2023 | Volume 24 | Issue 5
Author: Professor Guy Maddern, Chair Australian and New Zealand Audit of Surgical Mortality (ANZASM)
A 76-year-old woman was admitted for elective resection of a diverticular fistula involving the bladder and vagina.
Gynaecological and urological teams were consulted and assisted with the operation. Medical history included hypertension and atrial fibrillation. The patient was being treated with apixaban. She had fully recovered from a cerebrovascular accident (CVA) 12 months before. Her body mass index was 29 and she had normal preoperative renal function.
Preoperative records state that apixaban ceased three days before admission; enoxaparin was used for thromboembolus deterrent (TED) prophylaxis. The patient was fitted with TED stocking and sequential compression devices.

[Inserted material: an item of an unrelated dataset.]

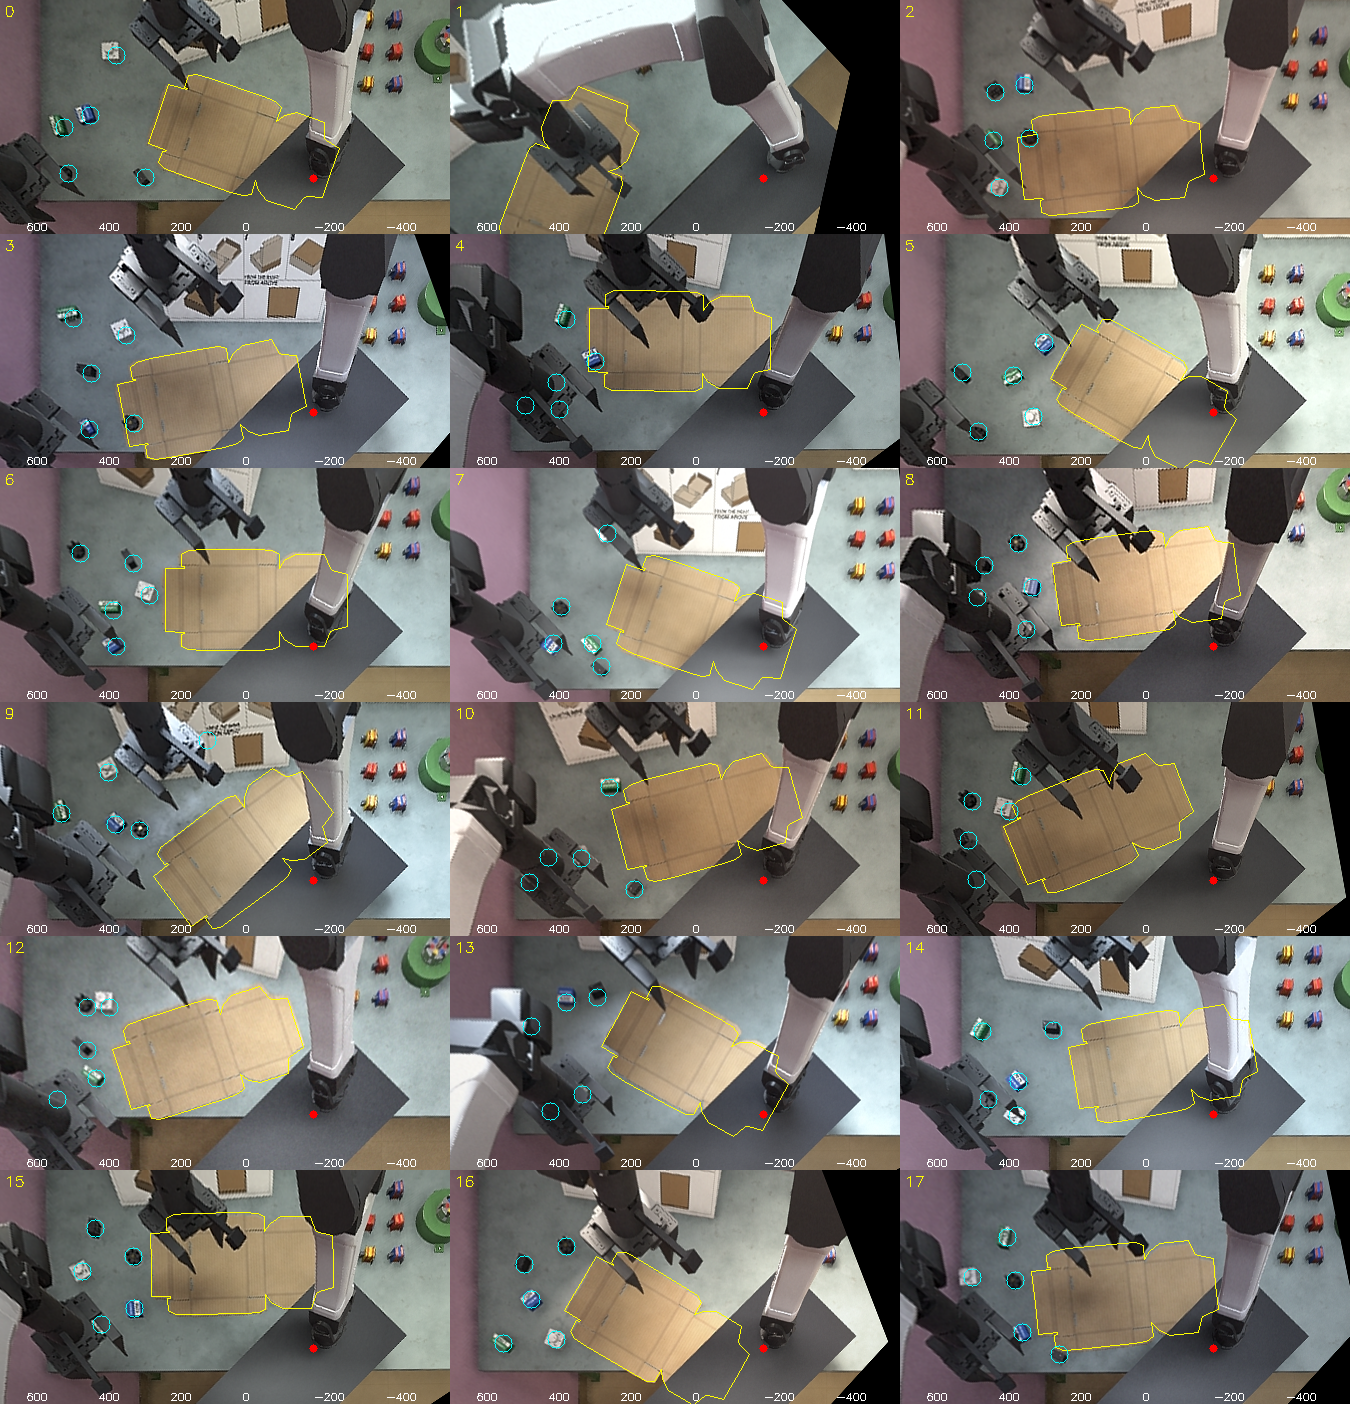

The operation was long and difficult but well-managed. No adverse events were recorded. A urologist repaired the bladder defect and catheterised the ureters; a gynaecologist repaired the vagina. A high anterior resection was performed and enterotomies of the terminal ileum were exteriorised as a loop ileostomy rather than primarily repaired.
Postoperatively, the patient was admitted to the intensive care unit because she was unable to be extubated in recovery. Over the next four days, urine output was poor and heavily blood-stained, while an abdominal drain flowed 800 ml of blood-stained fluid. The patient required inotropic support and failed a second attempt at extubation. Her estimated glomerular filtration rate (eGFR) fell to 29 ml/min/1.73 m2.
Concerns were raised due to the patient’s depressed consciousness and failure to move limbs. Possible diagnoses included CVA, spinal pathology or delirium. A neurological opinion was sought and the prospect of increased dosage of enoxaparin to therapeutic levels was raised, to which the operating surgeon did not object.
On postoperative day four, the patient was noted to be anaemic. She was transfused and frank haematuria noted. Despite this, her neurological condition improved, and she was discharged to the ward on 80 mg bd of enoxaparin, stated to be ‘in lieu of apixaban for CVA prophylaxis’. Magnetic resonance imaging of the brain and spinal cord showed no evidence of CVA. Her neurological condition was thought to be due to ‘small vessel disease’.
On postoperative day eight, the patient developed abdominal pain. She was hypotensive and noted to be bleeding per rectum (PR). Enoxaparin was continued. The following day she developed nausea and vomiting; ongoing PR bleeding was noted.
The patient appeared to improve over the next 48 hours. Cannulation was difficult; she had a peripheral intravenous catheter replaced by medical imaging under ultrasound guidance.
There is no record of anti-factor Xa monitoring. The routine coagulation tests recorded are not sensitive to low molecular weight heparin effect.
The patient had increasing abdominal pain on postoperative day 14. Her heart rate was 133 bpm and blood pressure 80 mm Hg due to atrial fibrillation and fluid boluses received. A medical emergency team call was made at 00:30 due to ongoing hypovolaemia, including increased pulse rate, low blood pressure, and low urine output. A computed tomography scan showed a 20 x 12 x 8 cm intra-abdominal haematoma.
Senior specialist staff were notified and were responding when the patient entered cardiorespiratory arrest and could not be resuscitated.
It is likely that the cause of death was related to haemorrhage from excessive anticoagulation with enoxaparin.
The choice of anticoagulation is debatable. Despite extensive use in surgery, enoxaparin is known to have thrombolytic qualities due to endothelial activation of plasminogen. It is only partially responsive to reversal by protamine and its activity requires a special assay, which is not always available, and its duration of action is up to 36 hours.
The risk–benefit analysis of increasing the dosage of enoxaparin to therapeutic levels was not documented. There was no clear indication for anticoagulant therapy as there was no demonstrated thrombosis. Therapeutic levels of enoxaparin in lieu of prophylactic apixaban is not an appropriate usage. Although the patient’s preoperative eGFR was noted to be normal, it was recorded to be substantially lower in the postoperative period, further exacerbating the already inappropriately large dosage of enoxaparin. Despite warning signs of coagulopathy, haematuria, bleeding PR and wound bleeding, no actions were taken to stop the enoxaparin nor assay its therapeutic level.
While postoperative care and documentation in this case are in many ways exemplary, it seems that the common phenomenon of multidisciplinary care led to no one individual taking responsibility for the ‘big picture’ that might have integrated the risk–benefit analysis of excessive anticoagulation in this patient.